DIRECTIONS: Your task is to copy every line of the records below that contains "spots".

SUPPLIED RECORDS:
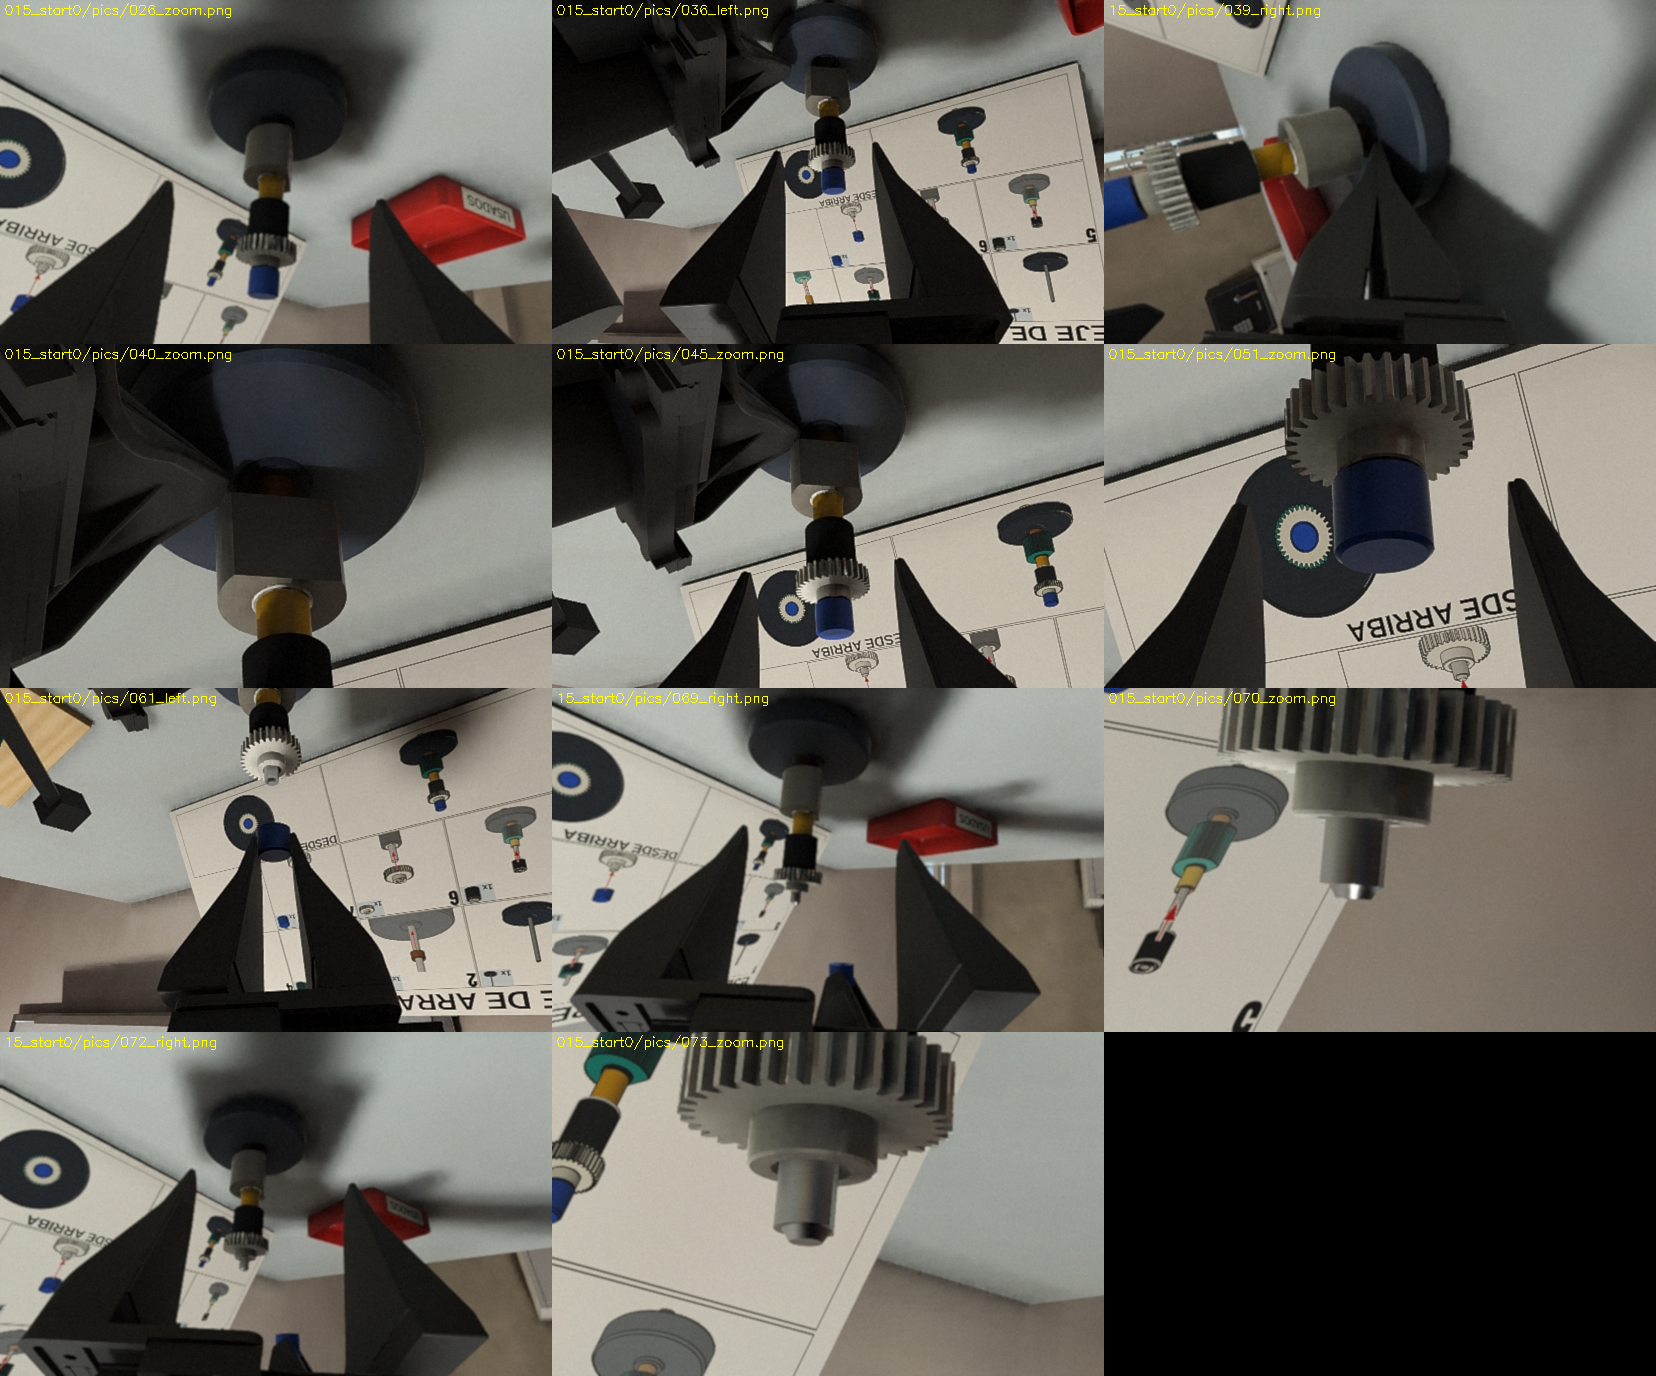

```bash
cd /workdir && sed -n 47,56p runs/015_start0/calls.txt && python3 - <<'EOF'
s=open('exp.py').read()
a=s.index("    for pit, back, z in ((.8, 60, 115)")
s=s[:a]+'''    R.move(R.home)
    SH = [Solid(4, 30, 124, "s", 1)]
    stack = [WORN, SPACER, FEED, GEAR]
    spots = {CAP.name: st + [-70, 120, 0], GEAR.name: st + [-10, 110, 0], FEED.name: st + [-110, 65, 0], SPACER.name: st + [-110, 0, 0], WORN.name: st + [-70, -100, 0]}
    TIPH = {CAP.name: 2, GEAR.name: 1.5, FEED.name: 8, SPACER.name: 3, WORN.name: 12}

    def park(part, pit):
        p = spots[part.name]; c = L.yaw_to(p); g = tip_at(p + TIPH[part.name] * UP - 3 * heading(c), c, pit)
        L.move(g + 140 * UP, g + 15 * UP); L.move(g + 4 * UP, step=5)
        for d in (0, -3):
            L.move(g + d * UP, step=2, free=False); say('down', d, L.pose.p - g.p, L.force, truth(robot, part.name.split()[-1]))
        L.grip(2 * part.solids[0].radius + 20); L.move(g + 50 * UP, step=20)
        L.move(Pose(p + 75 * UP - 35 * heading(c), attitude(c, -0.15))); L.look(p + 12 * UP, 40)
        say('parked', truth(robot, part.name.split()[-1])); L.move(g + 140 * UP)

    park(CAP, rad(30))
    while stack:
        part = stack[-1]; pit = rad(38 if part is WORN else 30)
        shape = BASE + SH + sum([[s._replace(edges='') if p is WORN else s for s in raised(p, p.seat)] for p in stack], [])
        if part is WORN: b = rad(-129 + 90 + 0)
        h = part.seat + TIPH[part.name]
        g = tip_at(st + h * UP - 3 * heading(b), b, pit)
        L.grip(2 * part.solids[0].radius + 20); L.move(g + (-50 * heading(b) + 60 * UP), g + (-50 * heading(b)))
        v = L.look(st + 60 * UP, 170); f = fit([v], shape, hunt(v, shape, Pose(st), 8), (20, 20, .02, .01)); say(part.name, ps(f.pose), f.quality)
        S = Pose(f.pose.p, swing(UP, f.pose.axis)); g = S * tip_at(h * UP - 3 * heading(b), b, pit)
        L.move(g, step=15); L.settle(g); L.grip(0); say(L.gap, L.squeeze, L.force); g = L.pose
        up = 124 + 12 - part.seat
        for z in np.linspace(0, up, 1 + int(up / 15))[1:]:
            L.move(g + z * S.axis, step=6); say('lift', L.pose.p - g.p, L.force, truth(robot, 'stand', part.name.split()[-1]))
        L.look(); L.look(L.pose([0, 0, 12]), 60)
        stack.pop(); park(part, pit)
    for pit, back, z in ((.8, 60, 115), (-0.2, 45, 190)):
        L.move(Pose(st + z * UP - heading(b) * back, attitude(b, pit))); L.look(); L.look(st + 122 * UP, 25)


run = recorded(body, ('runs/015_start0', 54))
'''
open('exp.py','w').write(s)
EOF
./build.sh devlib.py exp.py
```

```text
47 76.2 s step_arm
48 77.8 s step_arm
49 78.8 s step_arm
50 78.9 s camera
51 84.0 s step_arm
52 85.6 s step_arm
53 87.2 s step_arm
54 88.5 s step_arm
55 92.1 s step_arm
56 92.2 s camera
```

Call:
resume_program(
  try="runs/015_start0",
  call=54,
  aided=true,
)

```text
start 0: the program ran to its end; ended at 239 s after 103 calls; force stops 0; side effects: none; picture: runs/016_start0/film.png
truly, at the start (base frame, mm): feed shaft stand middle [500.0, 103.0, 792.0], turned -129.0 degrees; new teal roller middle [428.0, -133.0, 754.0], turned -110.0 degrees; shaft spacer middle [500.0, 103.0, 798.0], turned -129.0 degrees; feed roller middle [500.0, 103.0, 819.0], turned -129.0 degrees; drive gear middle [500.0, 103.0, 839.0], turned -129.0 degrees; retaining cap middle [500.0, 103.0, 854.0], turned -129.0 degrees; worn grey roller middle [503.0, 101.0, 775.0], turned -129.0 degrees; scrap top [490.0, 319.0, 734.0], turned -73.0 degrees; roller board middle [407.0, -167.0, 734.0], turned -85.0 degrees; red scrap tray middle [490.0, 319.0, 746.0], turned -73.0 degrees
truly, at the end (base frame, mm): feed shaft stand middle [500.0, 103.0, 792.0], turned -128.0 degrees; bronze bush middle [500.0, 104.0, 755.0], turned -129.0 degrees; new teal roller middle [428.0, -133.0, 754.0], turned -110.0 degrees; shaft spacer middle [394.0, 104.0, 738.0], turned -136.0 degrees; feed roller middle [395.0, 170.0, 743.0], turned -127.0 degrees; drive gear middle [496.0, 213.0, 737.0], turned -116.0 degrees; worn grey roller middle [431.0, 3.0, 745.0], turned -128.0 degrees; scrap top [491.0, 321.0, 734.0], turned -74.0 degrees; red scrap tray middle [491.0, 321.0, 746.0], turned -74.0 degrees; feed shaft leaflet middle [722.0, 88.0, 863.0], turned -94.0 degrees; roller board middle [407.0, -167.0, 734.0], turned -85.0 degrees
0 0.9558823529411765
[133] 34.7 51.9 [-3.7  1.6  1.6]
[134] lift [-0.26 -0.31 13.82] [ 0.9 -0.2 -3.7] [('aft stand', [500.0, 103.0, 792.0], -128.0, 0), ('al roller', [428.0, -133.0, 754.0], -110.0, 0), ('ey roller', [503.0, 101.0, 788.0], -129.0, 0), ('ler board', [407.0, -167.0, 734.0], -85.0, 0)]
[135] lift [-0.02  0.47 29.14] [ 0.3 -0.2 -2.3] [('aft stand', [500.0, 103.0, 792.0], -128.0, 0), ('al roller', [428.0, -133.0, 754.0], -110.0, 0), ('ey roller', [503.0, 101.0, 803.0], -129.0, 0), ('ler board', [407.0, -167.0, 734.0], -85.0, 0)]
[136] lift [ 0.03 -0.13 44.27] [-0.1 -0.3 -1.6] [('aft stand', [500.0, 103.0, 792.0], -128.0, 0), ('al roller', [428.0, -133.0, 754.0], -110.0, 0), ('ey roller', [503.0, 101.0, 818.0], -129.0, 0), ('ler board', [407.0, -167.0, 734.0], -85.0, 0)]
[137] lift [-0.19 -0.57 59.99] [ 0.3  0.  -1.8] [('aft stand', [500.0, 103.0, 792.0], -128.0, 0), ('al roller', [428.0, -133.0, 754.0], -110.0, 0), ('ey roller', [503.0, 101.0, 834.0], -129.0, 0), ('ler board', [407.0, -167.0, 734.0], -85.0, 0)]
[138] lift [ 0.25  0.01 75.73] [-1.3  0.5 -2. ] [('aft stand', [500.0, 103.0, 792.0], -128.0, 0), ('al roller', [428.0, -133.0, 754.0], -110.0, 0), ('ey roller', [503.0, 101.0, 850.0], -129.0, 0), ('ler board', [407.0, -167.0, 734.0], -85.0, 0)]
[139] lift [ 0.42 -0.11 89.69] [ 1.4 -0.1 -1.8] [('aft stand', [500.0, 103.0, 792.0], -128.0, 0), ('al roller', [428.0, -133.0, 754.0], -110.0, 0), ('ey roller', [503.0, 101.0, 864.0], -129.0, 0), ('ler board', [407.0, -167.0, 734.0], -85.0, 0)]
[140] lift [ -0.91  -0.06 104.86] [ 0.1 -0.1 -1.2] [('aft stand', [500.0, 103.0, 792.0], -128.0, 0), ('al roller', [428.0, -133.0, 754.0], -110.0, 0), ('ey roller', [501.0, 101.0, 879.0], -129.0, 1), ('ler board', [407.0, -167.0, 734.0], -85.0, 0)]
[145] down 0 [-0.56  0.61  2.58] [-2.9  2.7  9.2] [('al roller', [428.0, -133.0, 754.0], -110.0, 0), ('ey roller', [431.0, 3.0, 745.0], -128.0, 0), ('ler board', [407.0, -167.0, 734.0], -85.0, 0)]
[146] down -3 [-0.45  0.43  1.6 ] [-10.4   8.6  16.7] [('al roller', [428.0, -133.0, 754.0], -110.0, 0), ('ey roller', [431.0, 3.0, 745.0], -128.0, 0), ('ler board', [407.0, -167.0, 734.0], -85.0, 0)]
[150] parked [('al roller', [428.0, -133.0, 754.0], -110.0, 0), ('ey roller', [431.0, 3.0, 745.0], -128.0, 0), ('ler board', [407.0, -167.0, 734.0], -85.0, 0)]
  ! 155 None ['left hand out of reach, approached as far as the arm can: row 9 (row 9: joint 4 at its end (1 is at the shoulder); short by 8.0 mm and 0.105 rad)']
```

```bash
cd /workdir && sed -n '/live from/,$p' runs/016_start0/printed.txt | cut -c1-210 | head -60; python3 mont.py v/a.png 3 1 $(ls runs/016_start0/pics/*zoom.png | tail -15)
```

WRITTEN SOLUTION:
    spots = {CAP.name: st + [-70, 120, 0], GEAR.name: st + [-10, 110, 0], FEED.name: st + [-110, 65, 0], SPACER.name: st + [-110, 0, 0], WORN.name: st + [-70, -100, 0]}
        p = spots[part.name]; c = L.yaw_to(p); g = tip_at(p + TIPH[part.name] * UP - 3 * heading(c), c, pit)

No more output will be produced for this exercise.